As part of my thesis, I've been working through Kathleen Rowe's theory of "The Unruly Woman," a transgressive character type in the genre of comedy who disrupts gender conventions by exhibiting an unbecoming physicality. The unruly woman is slobbish, loud, and funny. Think Roseanne Arnold and Melissa McCarthy in Bridesmaids and you've got the idea. Thanks to her comedy, the unruly woman is able to pose her female physicality as problematic and laughable in order to subvert expectations of women on screen, thus occupying a feminist position.

Is there such thing as the unruly man, though? If we try floating the idea of gender conformity to men in film and television, we get figures like James Bond, Indiana Jones, and Edward Cullen, who rather become their physicality and use it to assert their masculinity. In other words, their bodies are never at odds with their characters, and these bodies actually trigger or reinforce their character's causality.

I'd like to examine cases, though, where physicality goes to the extreme and ends up possibly subverting these characters' own power. We watch them move from protagonists to antagonists when this happens. Perhaps this is where we find the unruly man.

One actor portrays this principle beautifully (or brutally). Matthias Schoenaerts, star of Rust and Bone (2012) and Bullhead (2011) is a burly 6'2" and gained a massive 70 pounds of muscle for Bullhead, in which he plays a cattle farmer who gets mixed up with illegal testosterone.  Similarly, in Rust and Bone, he is an underground boxer who smashes competitors' teeth out for a living. I won't give away any plot details of these films, because they are excellent and you should watch them, but I will say that in both instances, the third-act story arcs involve Schoenaerts's physical strength in tricky, dangerous situations.

Schoenaerts in Rust and Bone

Another classic example of this physical brutality indicating a mental spiraling is Fight Club's Tyler Durden. He starts off as a sexy, violent ideal, but his (imaginary) presence has damaging physical effects on his alter-ego's body. And more recently, there's Adam in Girls, who is often shirtless, takes out his aggression issues on his woodworking projects, and escalates to unhealthy, borderline sexual assault in the end of the second season. He is the only one of my examples to be somewhat redeemed, when he runs (again, shirtless) across Brooklyn to save Hannah from her crippling OCD. By the way, Hannah is another unruly woman - she and Adam make a great unruly match.
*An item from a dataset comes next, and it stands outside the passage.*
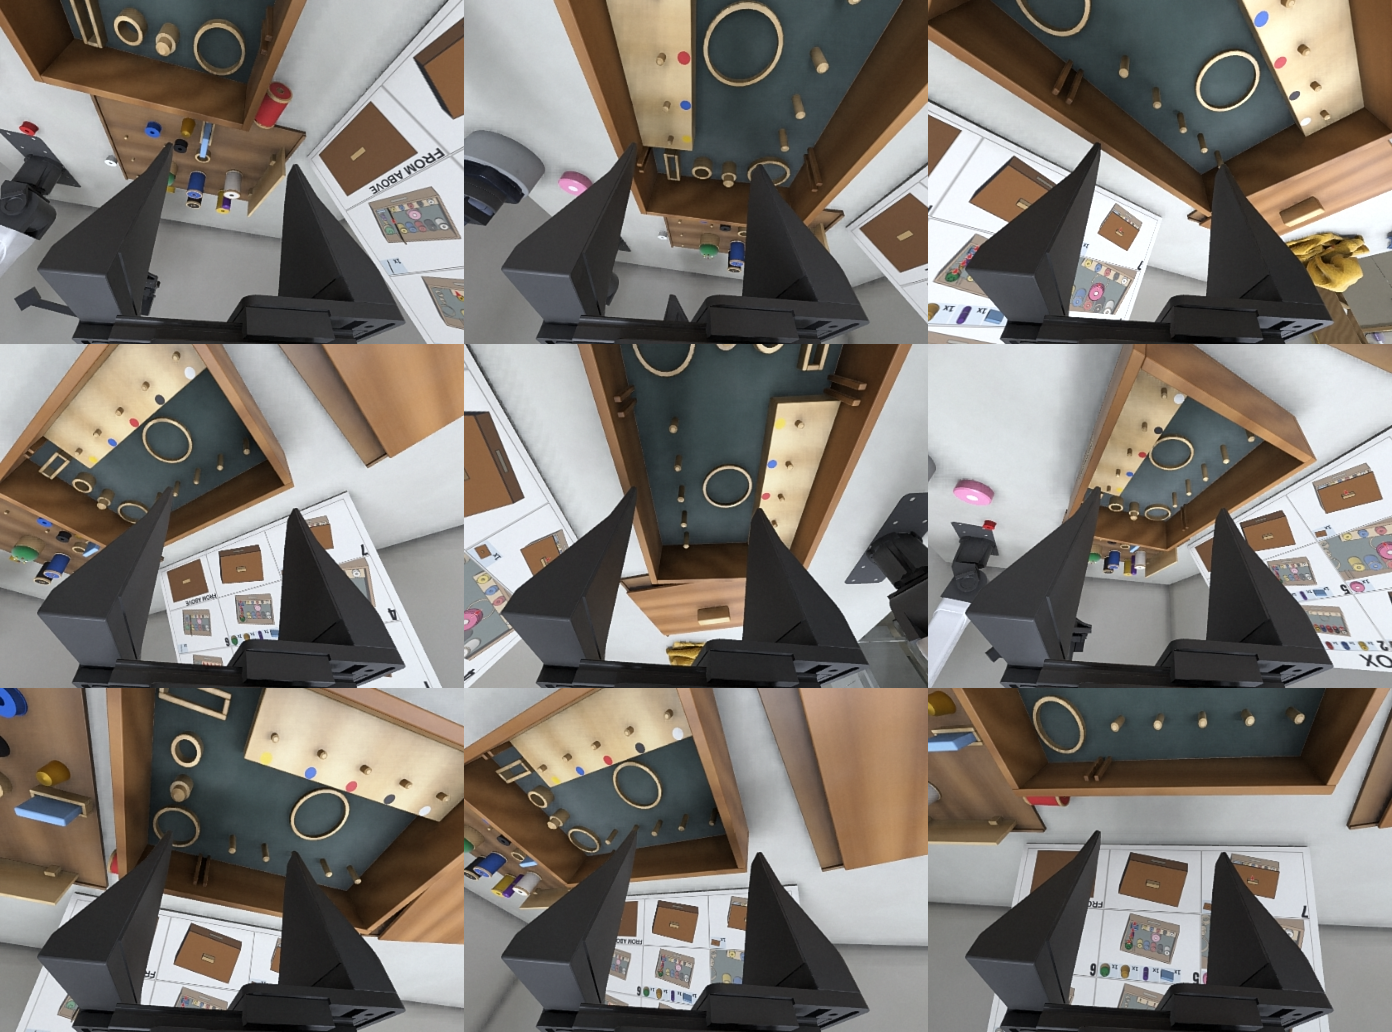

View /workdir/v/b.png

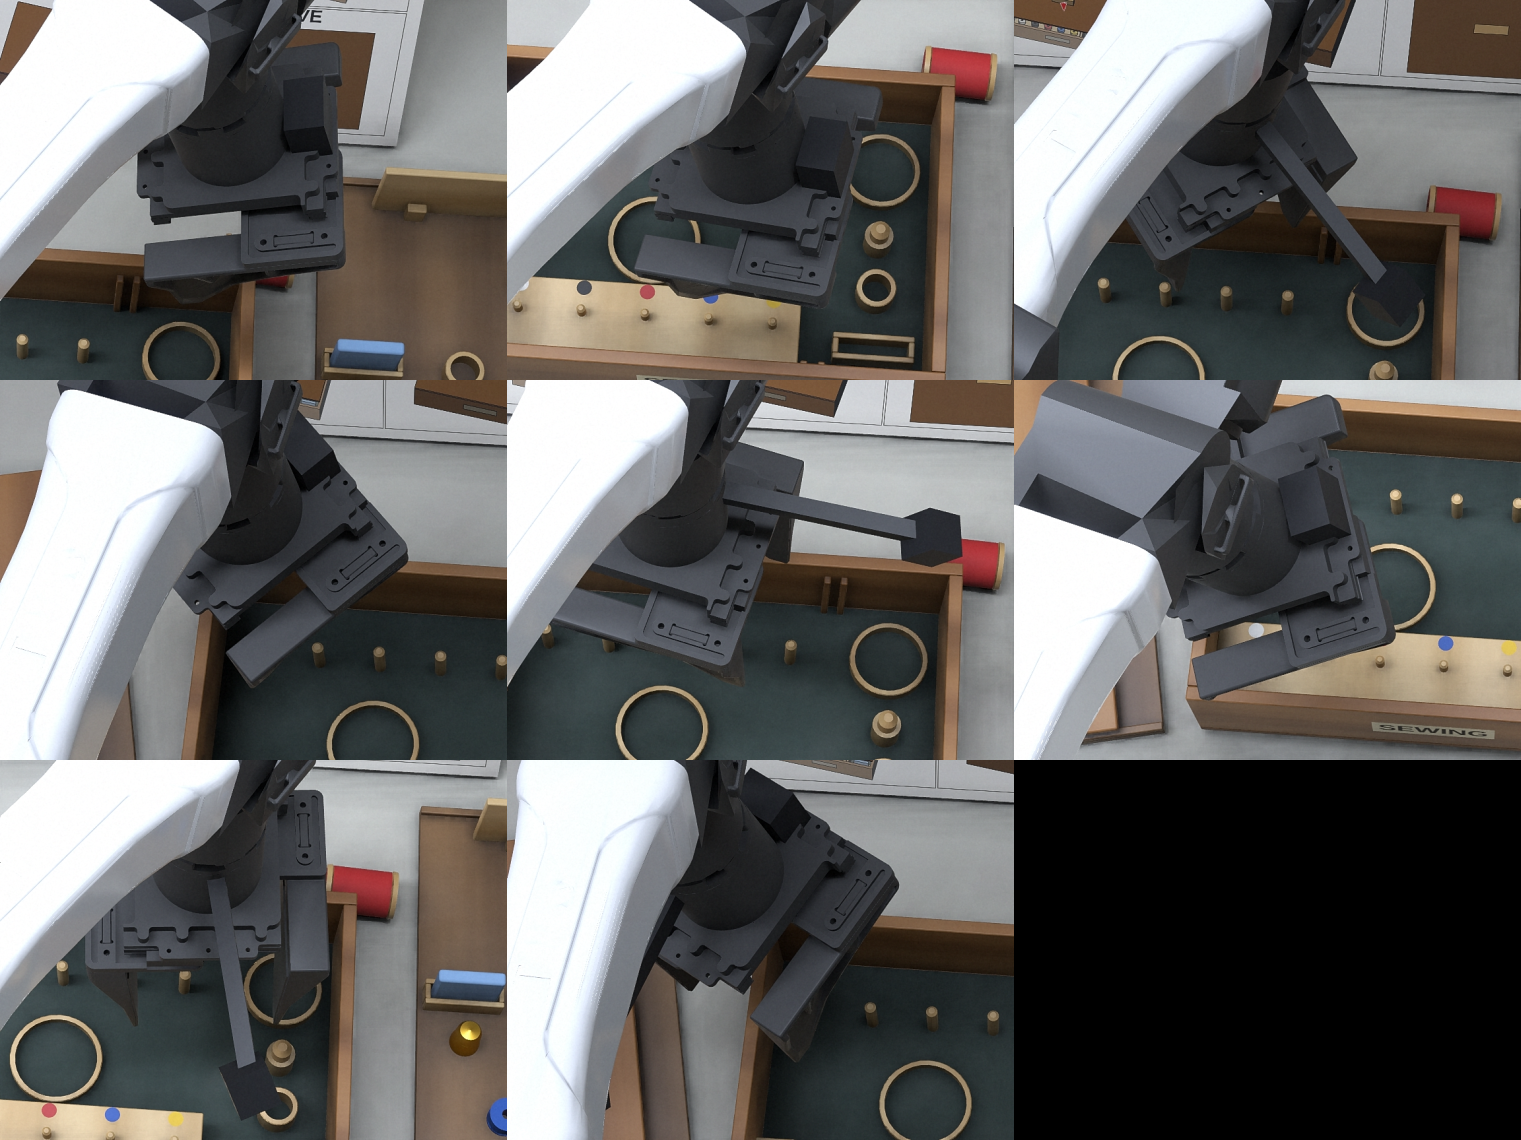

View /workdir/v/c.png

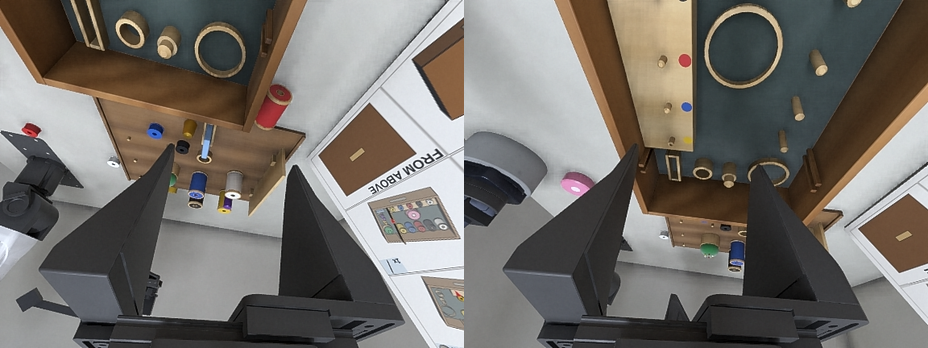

Of course, men's self-destruction through fights, drugs, alcohol, or other means happens a lot in movies and television (Hank Moody, anyone?) but I think what's different here is that in the characters I describe, their physical nature does not coincide with acceptable forms of masculinity. Instead of being commended for their strength, and their ability to use violence to overcome the bad guys, they have traits of the bad guys brewing in them. They are too strong, too agressive, too threatening. Most of all, they can't keep this agression in check, and it costs them the viewer's sympathy as favorable representations of men. When I watch these men, I am constantly negotiating my own distance from them, trying to forgive them for their corporal mistakes, and trying to dig into their interiority which their bodies so problematically eschew.

I have no idea if others have this reaction when they watch strong, conflicted men who take their emotions out using violence. But I am definitely glad that these characters exist, however threatening they feel, because underneath their exaggerated hypermasculinity lies stirrings of the current crisis of masculine identity that deserves more attention in the media. The question remains, though: can the unruly man take up a feminist position that advocates for a more nuanced portrayal of men in the cinema?